Une adaptation théâtrale du roman populaire "Pham Tai et Ngoc Hoa". |
Les romans populaires en nôm (idéogrammes vietnamiens), écrits en distiques six+huit syllabes typiquement vietnamiens, ont vu le jour à la fin du XVIIe siècle pour se développer jusqu’au début du XIXe siècle.
L’un des plus aimés du peuple est sans doute Pham Tai et Ngoc Hoa. L’œuvre chante un amour des plus pures entre deux jeunes gens de classes sociales différentes et son héroïne qui ose rompre avec les traditions de passivité féminine pour défendre avec acharnement son bonheur. Malgré ce défi à l’ordre confucéen, l’amour ne peut être conçu en dehors du mariage.
La douce et belle Ngoc Hoa est la fille d’un mandarin de famille riche.
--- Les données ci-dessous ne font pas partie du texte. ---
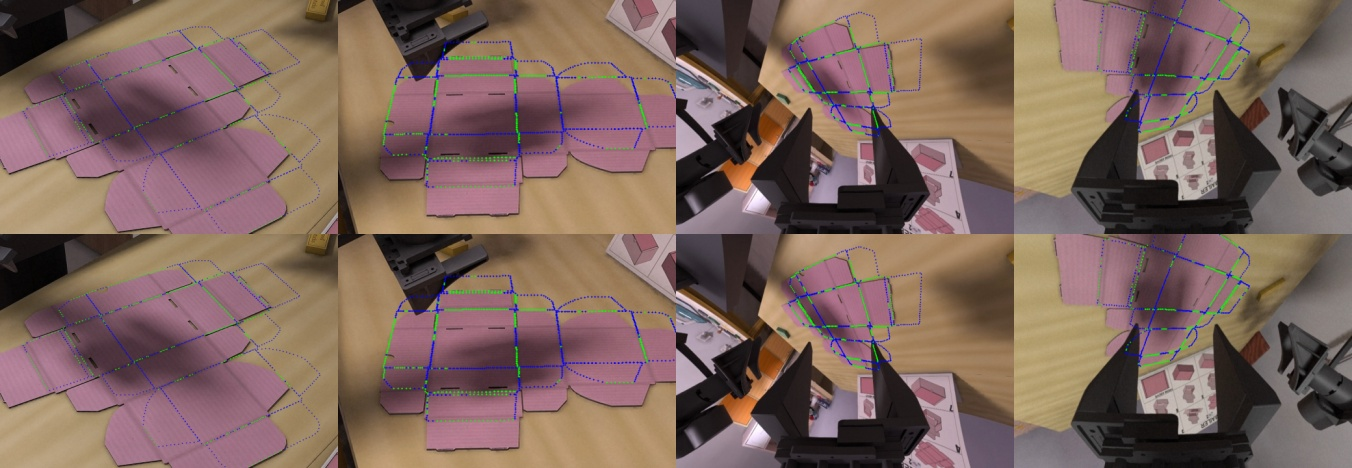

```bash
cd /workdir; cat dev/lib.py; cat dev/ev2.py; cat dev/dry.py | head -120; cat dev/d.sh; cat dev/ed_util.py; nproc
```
Prenant en pitié Pham Tai, orphelin de père et de mère qui vit de mendicité, elle lui donne régulièrement du riz et de l’argent. Cette compassion se mue rapidement en amour et les parents de Ngoc Hoa consentent à unir les deux jeunes gens par le mariage.
C’est un affront personnel pour Diên Biên, un gredin de la pire espèce qui a demandé en vain la main de la jeune fille.
Pour se venger, il présente au roi Trang Vuong une statuette de Ngoc Hoa en bois de santal. Le monarque ordonne de faire venir la nouvelle mariée à la Cour. Mais elle refuse d’entrer au harem.
Le roi propose au mari richesse et honneurs. Pham Tai rejette l’offre et se retire dans une pagode, sachant qu’il ne pourrait rien contre le roi. Ce dernier fait empoisonner son rival.
Une fin heureuse
Les romans populaires exaltent souvent la fidélité conjugale. |
Photo : CTV/CVN |
Toujours fidèle à son mari, Ngoc Hoa use d’un stratagème : elle promet d’épouser le tyran s’il lui accorde trois ans pour porter le deuil de son mari.
À l’expiration de ce délai, elle se coupe la gorge pour rejoindre Pham Tai au Royaume des Ombres. Les deux époux portent plainte contre Trang Vuong. Le roi des Ténèbres fait jeter le coupable dans un vase d’huile brûlante et permet aux victimes de revenir au monde des mortels où Pham Tai devient roi à la place de Trang Vuong.
Dans la scène suivante, le roi propose un marché matrimonial aux deux époux :
…"Le roi Trang aussitôt fait venir Pham Tai :
Souverain de ce royaume, mandaté par le Ciel.
Je ne ravirai pas la femme d’un sujet.
Or pour or, je te propose ceci :
Je te donne la moitié de mes trois cents odalisques, Ngoc Hoa sera reine.
Comme un couple de phénix, nous régnerons
Aussi glorieux que les empereurs du passé.
Je t’accorderai titres et faveurs,
Tu seras en règle avec ta famille, comme avec l’État ?".
Pham Tai se prosterne et dit humblement :
"Sire, ma pauvre épouse est esclave du destin.
Croyant pouvoir remplir son devoir conjugal
Pour cent ans, elle a juré fidélité.
Il est écrit que les êtres divins doivent s’unir.
Je ne suis qu’un pauvre étudiant soucieux de suivre la voie des sages.
Je m’incline devant la volonté royale.
Je ne m’en prends qu’à mon triste sort.
Le Dieu du Mariage ne m’a guère comblé.
Une fois Ngoc Hoa intronisée, je regagnerai mon village.
Je cultiverai l’abstinence à l’ombre de Bouddha".
… Le roi Trang fait venir Ngoc Hoa :
"Ton mari, dit-il, à renoncer au monde est décidé.
J’attends ta décision, maître tout puissant.
J’ai daigné t’accorder mille et mille paroles !".
Elle s’agenouille et lui répond :
"Sire, nous sommes unis par
des liens du mariage.
Votre volonté va à l’encontre de la justice, vous êtes le soleil.
Mais la femme doit suivre son mari, fût-il un astre obscur.
… Le harem ne manque pas de beautés,
Pourquoi imposer votre volonté à une femme mariée ?
Si vous martyrisez mes joues roses,
Je choisirai la mort pour ne pas trahir mon époux…".